Posted on • Originally published at hashnode.com

The AI Model Dilemma: Choosing for Cost, Freshness & Performance (Lessons from building a Steam Utility)

Hey Dev.to community!

When I set out to build the AI game suggestion feature for my side project, steamid.one (a suite of tools for Steam users), I thought the hardest part would be prompt engineering or integrating the API. Turns out, the real challenge (and one I rarely see discussed in depth) was which AI model to actually pick for a lean, production-ish service.

We're drowning in options: OpenAI's GPT-X, Google's Gemini, Anthropic's Claude, various open-source models... each with different pricing, rate limits, latency, and crucially, knowledge cutoffs that can quickly make your "smart" feature feel dated.

For steamid.one, I needed an AI that could:

  • Understand nuanced gaming data: It needed to analyze player profiles (top games, playtimes, genres) and synthesize creative, distinct multiplayer game suggestions.
  • Be cost-effective at scale: This is a free tool, so every penny counts. Sending thousands of requests for game suggestions had to be cheap.
  • Provide fresh data (or not be bottlenecked by old data): Game trends change. A model with an outdated knowledge cutoff might suggest irrelevant titles.
  • Be reliable and fast: Users don't want to wait ages for a suggestion.

After a lot of testing and staring at pricing tables, I ended up going with Google Gemini 1.5 Flash.

Here's why (and some findings on various models I considered):

I looked primarily at gpt-3.5-turbo, gpt-4o, Anthropic's Claude 3 Haiku, and Google's gemini-1.5-pro and gemini-1.5-flash.
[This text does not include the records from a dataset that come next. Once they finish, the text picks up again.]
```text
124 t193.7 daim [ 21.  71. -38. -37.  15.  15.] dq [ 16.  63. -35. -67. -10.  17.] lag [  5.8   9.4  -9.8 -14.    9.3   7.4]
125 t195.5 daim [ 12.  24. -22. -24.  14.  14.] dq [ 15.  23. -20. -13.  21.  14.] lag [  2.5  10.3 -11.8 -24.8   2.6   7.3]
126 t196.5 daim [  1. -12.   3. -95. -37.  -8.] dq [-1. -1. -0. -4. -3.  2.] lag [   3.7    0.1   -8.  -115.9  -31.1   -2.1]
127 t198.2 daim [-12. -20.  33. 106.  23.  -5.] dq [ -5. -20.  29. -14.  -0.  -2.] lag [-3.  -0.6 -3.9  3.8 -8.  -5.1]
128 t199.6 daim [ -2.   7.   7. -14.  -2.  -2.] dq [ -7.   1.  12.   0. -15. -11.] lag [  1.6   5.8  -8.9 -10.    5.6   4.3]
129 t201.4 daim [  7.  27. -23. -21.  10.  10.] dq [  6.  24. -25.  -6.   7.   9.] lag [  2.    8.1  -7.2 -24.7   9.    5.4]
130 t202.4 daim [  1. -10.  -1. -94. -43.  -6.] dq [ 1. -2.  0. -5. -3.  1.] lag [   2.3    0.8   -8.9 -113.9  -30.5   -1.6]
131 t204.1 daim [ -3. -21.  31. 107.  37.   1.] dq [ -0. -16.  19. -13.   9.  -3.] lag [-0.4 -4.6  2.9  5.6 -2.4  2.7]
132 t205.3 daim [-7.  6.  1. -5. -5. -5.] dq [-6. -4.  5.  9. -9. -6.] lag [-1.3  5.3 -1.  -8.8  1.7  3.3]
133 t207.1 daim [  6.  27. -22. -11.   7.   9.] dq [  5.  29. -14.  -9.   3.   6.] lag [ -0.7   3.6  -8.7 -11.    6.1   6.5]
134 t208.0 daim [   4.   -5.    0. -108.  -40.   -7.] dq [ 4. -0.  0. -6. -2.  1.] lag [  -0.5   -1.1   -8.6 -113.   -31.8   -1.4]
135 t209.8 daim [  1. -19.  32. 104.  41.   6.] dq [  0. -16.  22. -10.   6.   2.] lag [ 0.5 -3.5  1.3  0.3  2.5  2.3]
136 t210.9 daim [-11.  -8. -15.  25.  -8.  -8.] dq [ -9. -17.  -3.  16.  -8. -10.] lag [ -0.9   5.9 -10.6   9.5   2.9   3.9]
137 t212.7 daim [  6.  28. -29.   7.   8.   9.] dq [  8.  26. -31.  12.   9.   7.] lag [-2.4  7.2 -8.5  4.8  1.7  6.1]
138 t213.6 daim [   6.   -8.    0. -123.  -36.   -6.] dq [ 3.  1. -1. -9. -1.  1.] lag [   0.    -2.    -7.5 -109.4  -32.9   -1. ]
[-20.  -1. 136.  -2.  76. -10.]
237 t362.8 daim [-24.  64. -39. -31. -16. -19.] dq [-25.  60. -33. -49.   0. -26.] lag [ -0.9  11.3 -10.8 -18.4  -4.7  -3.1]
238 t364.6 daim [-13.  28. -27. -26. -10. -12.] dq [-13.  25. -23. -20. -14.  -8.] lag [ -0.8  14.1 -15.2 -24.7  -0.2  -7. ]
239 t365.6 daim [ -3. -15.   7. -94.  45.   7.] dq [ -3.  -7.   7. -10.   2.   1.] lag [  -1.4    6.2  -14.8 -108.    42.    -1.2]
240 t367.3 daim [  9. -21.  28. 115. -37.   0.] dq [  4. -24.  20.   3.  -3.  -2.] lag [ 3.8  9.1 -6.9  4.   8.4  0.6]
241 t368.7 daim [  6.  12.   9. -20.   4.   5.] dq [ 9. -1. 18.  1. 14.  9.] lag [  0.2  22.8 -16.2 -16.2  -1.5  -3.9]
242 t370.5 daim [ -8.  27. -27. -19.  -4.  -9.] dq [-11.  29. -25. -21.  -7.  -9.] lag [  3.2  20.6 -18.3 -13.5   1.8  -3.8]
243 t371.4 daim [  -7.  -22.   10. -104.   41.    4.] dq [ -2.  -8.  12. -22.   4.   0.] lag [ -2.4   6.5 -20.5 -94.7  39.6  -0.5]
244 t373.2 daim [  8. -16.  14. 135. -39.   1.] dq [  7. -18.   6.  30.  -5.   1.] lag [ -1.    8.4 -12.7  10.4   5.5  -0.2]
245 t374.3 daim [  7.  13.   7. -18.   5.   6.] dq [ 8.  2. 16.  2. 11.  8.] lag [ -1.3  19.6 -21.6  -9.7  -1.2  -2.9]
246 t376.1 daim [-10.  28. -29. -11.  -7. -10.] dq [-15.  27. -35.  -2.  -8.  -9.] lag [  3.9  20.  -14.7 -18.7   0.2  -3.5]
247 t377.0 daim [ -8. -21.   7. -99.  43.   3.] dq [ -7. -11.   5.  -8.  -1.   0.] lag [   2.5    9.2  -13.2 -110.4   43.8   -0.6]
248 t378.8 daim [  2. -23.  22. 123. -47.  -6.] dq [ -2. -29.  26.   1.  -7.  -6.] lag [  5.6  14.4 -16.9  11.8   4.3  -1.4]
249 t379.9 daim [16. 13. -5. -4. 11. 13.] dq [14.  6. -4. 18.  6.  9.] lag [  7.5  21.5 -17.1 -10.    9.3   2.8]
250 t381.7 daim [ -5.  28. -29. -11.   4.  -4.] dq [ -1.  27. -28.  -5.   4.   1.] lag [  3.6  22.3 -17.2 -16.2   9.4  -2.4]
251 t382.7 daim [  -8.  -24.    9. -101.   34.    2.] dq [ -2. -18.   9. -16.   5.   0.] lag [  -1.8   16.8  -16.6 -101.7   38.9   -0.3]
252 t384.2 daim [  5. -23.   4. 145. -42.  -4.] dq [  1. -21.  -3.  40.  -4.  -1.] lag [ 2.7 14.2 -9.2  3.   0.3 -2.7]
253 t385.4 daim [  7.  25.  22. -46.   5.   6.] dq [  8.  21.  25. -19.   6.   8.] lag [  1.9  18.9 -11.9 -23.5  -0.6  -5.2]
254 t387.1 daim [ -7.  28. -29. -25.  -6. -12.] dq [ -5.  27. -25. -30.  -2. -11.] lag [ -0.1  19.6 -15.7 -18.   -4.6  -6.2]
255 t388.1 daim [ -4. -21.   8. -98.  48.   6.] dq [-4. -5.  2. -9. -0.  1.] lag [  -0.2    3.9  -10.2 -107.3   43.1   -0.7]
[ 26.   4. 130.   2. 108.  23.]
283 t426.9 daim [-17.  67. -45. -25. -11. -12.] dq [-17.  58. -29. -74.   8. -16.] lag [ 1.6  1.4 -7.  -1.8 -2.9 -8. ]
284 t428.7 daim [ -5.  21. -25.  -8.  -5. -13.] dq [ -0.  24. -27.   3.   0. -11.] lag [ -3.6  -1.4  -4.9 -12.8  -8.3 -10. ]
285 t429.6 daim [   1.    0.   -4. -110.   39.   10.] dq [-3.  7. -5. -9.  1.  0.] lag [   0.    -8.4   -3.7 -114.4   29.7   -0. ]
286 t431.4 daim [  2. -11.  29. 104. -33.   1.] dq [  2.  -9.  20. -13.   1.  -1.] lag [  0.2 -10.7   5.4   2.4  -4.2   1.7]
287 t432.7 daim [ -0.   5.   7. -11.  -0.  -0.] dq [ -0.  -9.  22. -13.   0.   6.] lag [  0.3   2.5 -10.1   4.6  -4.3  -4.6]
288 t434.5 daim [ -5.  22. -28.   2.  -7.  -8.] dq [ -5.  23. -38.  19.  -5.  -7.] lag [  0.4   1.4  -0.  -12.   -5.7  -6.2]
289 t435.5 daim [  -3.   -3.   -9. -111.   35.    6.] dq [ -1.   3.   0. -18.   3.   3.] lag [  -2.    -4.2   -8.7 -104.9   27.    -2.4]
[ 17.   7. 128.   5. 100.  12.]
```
Pricing (per 1 Million tokens, approximate public rates as of July 2025):

  • OpenAI (GPT Series):
    • gpt-3.5-turbo (0.5M context): ~$0.50 input / $1.50 output.
    • gpt-4o (128K context): ~$5.00 input / $15.00 output.
  • Anthropic (Claude Series):
    • Claude 3 Haiku (200K context): ~$0.25 input / $1.25 output.
  • Google (Gemini Series):
    • gemini-1.5-pro (128K context, standard): ~$3.50 input / $10.50 output.
    • gemini-1.5-flash (128K context, standard): ~$0.35 input / $1.05 output.

For the kind of creative text generation and structured JSON output I needed for game suggestions, Flash offered a phenomenal balance of capability and extreme cost-effectiveness. This was the biggest driver for a free, public tool. Claude 3 Haiku was also very competitive on price.

Knowledge Cutoff vs. Practicality:

Most general models (GPT, Gemini, Claude) have cutoffs typically in early to mid-2024. They are constantly being updated, but rely on training data up to a certain point.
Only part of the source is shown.